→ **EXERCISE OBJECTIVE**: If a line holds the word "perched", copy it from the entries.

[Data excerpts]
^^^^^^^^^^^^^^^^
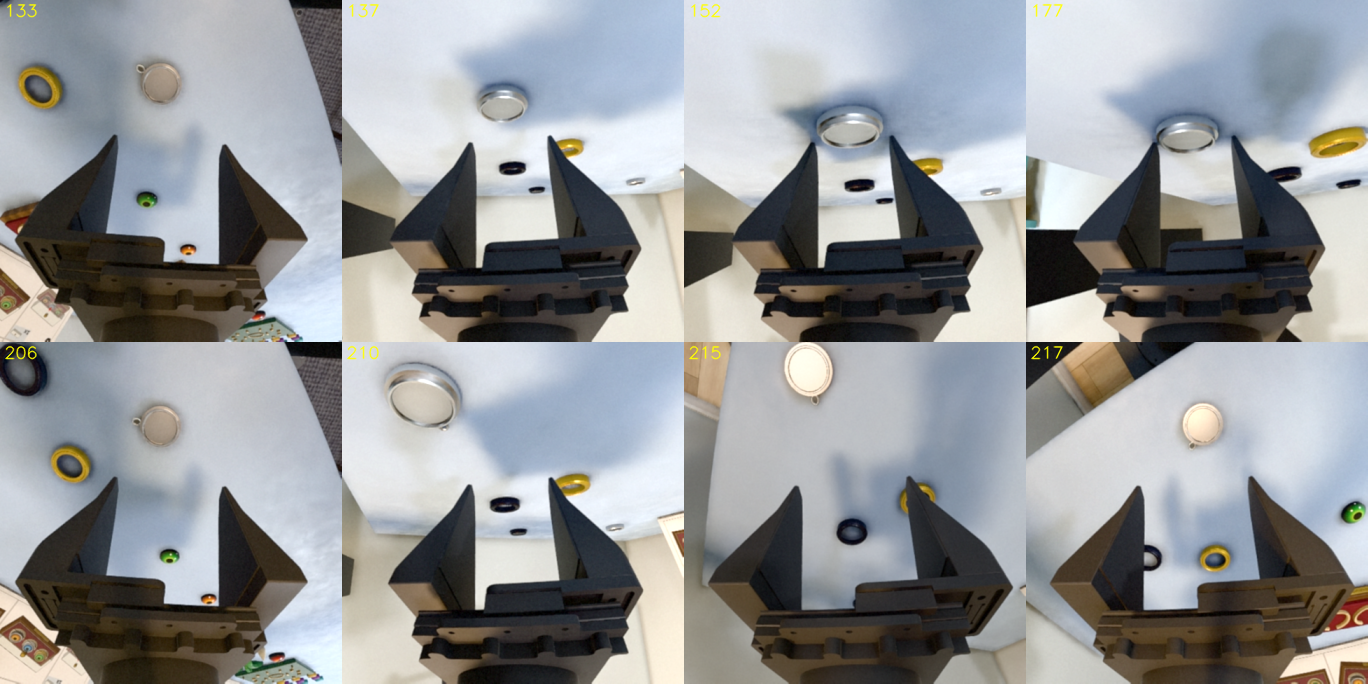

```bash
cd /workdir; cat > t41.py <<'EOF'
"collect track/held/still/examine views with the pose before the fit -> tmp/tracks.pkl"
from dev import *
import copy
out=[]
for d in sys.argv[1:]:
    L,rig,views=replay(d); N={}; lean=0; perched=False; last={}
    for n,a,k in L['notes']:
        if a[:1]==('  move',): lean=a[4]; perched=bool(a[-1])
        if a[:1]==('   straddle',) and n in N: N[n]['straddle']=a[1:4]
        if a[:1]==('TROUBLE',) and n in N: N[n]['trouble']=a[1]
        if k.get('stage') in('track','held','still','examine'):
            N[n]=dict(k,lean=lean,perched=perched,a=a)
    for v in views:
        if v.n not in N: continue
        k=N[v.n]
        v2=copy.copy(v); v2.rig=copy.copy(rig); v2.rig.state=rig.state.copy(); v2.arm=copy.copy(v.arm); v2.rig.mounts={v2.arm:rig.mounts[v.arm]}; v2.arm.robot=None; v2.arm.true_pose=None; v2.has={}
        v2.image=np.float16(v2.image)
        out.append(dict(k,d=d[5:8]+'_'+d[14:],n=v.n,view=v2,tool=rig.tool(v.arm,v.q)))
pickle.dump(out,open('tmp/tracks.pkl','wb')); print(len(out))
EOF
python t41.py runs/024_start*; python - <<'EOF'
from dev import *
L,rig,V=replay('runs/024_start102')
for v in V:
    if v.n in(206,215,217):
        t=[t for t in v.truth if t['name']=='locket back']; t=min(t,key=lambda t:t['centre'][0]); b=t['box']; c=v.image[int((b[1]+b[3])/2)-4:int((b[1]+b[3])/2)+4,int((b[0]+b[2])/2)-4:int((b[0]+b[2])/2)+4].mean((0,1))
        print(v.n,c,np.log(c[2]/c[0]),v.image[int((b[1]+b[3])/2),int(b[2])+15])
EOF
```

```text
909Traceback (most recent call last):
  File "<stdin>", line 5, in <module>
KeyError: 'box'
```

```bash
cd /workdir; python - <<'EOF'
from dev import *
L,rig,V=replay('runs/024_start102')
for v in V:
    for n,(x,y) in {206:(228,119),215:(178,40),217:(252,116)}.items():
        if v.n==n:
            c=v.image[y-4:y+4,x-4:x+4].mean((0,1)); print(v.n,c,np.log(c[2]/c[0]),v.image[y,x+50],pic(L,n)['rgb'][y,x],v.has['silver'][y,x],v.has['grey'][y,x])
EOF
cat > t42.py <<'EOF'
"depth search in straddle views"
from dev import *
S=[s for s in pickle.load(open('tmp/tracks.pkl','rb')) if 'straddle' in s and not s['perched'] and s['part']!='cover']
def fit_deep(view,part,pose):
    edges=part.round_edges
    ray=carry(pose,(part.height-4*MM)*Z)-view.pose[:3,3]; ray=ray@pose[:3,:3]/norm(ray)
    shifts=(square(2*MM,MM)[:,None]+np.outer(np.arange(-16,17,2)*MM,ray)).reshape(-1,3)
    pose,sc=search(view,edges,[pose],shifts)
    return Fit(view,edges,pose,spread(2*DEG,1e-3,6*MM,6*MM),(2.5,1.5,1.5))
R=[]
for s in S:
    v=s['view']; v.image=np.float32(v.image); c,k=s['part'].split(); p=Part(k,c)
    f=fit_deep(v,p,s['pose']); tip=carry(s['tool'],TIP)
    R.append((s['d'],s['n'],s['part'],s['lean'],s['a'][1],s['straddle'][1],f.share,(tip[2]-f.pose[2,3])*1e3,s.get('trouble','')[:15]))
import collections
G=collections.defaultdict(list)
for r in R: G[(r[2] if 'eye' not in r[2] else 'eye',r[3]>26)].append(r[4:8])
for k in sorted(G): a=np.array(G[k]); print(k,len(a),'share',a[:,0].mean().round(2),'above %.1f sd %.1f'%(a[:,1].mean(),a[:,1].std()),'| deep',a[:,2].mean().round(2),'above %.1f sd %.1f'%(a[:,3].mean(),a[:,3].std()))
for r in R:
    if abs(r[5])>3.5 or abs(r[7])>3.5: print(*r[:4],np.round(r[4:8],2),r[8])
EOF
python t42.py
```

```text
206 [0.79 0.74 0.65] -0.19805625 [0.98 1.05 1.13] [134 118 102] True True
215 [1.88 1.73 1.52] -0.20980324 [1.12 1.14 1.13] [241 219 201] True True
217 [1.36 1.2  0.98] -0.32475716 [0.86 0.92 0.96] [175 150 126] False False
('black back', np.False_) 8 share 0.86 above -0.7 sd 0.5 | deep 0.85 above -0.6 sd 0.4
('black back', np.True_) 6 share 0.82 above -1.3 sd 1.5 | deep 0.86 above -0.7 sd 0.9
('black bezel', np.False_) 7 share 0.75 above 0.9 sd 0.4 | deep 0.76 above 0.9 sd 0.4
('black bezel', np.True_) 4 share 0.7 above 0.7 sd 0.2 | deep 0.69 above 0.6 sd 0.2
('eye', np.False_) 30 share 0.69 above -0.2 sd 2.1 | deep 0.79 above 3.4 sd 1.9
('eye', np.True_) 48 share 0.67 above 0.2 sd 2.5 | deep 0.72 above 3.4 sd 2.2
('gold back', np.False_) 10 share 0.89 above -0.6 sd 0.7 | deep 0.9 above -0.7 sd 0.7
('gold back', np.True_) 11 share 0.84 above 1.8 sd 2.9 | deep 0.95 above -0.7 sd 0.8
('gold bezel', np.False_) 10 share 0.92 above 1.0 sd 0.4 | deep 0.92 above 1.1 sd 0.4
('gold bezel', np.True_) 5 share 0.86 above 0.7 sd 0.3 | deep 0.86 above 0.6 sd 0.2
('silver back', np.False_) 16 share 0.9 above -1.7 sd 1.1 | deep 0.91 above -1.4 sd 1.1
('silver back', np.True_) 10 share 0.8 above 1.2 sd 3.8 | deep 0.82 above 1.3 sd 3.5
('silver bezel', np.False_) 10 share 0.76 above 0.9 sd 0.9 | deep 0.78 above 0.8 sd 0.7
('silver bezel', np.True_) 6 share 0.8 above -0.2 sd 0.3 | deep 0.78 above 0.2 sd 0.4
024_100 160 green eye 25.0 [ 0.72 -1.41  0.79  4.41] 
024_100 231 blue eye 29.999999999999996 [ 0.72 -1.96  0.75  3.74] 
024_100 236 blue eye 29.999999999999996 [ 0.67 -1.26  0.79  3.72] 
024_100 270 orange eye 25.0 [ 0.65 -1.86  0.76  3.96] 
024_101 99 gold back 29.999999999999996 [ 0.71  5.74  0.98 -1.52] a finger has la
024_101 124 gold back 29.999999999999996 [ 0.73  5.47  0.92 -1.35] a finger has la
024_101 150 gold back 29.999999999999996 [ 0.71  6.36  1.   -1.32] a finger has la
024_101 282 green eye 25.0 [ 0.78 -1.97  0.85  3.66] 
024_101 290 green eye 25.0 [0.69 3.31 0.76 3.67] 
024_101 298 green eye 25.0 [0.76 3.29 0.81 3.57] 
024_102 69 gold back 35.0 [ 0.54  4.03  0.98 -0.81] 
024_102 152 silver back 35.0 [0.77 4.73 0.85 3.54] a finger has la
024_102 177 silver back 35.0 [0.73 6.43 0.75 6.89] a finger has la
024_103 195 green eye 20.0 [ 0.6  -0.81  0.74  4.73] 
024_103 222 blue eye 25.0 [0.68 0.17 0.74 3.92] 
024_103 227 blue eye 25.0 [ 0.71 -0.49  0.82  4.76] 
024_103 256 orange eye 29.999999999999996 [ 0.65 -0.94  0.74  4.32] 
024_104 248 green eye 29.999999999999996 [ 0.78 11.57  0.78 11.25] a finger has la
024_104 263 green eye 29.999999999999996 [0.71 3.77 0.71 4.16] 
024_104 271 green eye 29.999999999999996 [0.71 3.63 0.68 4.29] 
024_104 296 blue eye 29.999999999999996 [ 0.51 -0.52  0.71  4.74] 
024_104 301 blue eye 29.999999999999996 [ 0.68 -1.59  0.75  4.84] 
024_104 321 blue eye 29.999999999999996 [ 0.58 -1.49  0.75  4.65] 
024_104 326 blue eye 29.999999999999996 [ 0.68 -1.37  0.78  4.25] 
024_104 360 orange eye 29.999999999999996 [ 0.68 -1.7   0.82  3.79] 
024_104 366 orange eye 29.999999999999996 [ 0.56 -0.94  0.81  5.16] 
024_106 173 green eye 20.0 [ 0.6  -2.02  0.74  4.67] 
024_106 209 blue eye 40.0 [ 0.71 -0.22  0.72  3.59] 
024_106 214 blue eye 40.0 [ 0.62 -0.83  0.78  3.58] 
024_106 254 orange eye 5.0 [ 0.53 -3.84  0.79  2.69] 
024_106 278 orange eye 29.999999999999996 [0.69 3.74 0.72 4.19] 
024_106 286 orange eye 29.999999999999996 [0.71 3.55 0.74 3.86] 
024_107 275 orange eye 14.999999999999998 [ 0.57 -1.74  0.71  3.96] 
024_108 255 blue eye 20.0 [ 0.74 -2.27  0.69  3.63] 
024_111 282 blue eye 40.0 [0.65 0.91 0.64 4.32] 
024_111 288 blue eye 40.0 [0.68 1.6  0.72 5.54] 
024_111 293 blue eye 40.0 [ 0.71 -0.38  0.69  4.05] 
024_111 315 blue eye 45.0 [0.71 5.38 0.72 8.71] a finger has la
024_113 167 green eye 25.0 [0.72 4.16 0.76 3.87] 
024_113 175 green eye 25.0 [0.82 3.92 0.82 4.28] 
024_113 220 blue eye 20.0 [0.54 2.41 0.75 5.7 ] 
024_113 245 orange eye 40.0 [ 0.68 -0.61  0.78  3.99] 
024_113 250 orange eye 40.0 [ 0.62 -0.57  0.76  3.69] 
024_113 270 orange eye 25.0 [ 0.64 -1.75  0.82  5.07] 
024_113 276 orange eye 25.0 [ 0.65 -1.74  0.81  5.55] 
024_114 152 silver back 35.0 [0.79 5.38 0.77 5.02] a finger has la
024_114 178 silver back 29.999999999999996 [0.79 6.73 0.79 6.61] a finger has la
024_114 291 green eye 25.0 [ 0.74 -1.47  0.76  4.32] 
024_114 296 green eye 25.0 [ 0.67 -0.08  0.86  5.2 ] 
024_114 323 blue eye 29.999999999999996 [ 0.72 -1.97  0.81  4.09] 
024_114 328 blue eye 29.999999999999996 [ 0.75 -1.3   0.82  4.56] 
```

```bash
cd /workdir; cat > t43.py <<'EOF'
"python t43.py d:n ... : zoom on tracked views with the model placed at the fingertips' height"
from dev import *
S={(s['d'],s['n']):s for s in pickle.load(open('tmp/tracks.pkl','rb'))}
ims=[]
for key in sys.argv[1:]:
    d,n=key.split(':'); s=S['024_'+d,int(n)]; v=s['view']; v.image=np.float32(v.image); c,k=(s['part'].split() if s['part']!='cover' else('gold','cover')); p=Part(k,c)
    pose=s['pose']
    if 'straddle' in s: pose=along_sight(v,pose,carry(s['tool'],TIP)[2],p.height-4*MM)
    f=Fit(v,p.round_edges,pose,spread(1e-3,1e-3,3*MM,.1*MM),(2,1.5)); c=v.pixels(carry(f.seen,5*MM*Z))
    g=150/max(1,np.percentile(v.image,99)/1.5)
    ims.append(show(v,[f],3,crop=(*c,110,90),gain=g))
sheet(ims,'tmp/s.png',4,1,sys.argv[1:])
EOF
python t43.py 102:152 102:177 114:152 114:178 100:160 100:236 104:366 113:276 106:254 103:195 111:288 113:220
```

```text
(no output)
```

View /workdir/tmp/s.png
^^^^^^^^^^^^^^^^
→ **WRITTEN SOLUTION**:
    L,rig,views=replay(d); N={}; lean=0; perched=False; last={}
        if a[:1]==('  move',): lean=a[4]; perched=bool(a[-1])
            N[n]=dict(k,lean=lean,perched=perched,a=a)
S=[s for s in pickle.load(open('tmp/tracks.pkl','rb')) if 'straddle' in s and not s['perched'] and s['part']!='cover']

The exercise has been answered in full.